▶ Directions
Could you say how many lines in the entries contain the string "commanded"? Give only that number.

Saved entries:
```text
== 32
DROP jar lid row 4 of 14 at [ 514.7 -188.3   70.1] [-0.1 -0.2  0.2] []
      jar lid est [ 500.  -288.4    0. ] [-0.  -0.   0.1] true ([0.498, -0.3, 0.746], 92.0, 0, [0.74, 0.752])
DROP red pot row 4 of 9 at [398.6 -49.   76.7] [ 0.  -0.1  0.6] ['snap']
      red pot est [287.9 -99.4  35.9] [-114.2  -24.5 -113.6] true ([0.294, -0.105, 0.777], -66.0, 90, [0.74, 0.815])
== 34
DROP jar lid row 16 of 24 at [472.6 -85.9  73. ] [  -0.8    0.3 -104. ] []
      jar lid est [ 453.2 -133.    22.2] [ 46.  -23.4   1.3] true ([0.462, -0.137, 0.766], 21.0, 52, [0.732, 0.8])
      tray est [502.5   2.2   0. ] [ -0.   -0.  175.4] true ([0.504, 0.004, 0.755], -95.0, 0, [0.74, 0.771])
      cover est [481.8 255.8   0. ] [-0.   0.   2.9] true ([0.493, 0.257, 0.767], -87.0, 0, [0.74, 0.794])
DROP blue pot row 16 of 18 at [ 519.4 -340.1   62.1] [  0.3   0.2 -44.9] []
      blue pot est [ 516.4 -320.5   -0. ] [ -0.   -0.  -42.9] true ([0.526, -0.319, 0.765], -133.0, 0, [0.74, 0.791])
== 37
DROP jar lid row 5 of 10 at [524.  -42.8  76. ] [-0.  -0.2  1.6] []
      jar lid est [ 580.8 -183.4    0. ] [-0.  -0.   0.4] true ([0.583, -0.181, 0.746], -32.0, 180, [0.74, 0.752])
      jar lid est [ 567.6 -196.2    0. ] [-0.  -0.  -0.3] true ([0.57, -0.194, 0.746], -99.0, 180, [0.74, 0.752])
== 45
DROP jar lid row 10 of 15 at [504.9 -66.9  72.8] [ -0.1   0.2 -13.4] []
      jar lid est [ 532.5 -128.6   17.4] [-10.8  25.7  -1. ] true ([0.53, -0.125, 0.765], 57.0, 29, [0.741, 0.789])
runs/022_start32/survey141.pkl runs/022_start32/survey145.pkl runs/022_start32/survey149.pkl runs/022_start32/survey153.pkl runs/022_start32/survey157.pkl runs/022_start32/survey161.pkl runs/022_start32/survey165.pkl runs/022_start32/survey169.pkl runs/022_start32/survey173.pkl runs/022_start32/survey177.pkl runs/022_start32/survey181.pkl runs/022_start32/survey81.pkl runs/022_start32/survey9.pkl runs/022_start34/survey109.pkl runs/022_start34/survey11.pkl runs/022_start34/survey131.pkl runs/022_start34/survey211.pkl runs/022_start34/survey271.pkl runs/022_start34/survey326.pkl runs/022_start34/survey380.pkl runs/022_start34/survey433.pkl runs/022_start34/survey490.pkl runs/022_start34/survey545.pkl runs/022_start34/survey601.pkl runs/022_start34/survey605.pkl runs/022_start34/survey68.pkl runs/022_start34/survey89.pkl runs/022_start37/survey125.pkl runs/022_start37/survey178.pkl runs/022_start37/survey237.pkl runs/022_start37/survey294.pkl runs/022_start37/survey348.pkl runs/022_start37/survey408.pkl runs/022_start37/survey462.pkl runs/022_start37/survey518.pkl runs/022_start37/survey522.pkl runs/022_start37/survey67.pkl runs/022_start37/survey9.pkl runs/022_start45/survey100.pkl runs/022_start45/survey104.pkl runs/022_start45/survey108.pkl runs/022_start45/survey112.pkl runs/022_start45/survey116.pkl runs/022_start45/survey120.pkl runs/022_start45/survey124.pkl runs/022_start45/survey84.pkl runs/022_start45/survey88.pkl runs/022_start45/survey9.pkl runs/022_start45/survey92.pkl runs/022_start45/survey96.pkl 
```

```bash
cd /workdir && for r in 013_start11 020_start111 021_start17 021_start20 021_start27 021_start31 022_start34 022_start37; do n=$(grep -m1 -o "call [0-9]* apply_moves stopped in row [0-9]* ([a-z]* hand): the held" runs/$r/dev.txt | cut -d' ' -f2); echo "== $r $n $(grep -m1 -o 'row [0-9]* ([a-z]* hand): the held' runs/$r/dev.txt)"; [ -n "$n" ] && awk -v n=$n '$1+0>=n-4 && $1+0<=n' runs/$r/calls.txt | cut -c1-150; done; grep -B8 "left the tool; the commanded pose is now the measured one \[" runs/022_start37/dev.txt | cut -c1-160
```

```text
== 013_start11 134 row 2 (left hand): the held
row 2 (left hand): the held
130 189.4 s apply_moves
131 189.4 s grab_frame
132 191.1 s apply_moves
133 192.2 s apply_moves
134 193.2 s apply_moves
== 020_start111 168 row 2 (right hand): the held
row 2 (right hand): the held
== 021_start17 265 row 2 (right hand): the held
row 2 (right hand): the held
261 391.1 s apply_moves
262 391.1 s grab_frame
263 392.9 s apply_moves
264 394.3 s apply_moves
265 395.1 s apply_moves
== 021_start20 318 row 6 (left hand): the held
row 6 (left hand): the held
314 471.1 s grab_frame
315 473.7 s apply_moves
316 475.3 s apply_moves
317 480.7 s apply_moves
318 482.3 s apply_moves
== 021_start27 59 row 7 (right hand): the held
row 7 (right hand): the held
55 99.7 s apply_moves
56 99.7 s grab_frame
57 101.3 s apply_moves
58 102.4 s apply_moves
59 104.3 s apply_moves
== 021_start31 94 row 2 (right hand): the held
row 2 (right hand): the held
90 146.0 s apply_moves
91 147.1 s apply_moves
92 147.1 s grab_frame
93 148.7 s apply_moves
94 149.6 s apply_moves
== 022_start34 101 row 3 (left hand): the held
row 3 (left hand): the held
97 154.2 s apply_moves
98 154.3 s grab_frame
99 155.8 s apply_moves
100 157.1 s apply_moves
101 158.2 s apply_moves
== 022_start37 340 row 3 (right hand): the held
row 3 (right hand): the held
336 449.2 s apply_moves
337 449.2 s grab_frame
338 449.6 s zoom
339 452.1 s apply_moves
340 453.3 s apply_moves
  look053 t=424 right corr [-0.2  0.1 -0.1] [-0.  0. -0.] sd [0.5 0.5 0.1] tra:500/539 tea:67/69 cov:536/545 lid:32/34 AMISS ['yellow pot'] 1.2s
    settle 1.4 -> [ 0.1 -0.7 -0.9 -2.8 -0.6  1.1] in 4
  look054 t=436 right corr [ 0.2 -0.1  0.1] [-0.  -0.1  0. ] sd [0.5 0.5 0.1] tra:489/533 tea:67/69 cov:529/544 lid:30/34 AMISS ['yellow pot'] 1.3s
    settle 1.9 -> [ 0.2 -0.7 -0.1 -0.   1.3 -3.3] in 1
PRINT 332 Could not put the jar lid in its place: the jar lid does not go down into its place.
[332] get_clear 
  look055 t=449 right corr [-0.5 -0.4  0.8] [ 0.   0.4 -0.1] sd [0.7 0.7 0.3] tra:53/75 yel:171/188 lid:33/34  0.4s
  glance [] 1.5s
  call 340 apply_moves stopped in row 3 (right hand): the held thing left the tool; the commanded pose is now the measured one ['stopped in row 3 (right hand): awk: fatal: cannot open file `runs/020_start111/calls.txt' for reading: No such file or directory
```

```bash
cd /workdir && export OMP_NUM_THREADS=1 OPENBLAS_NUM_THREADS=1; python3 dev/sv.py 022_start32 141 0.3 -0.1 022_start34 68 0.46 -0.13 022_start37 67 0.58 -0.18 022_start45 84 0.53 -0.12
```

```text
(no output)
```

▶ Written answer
2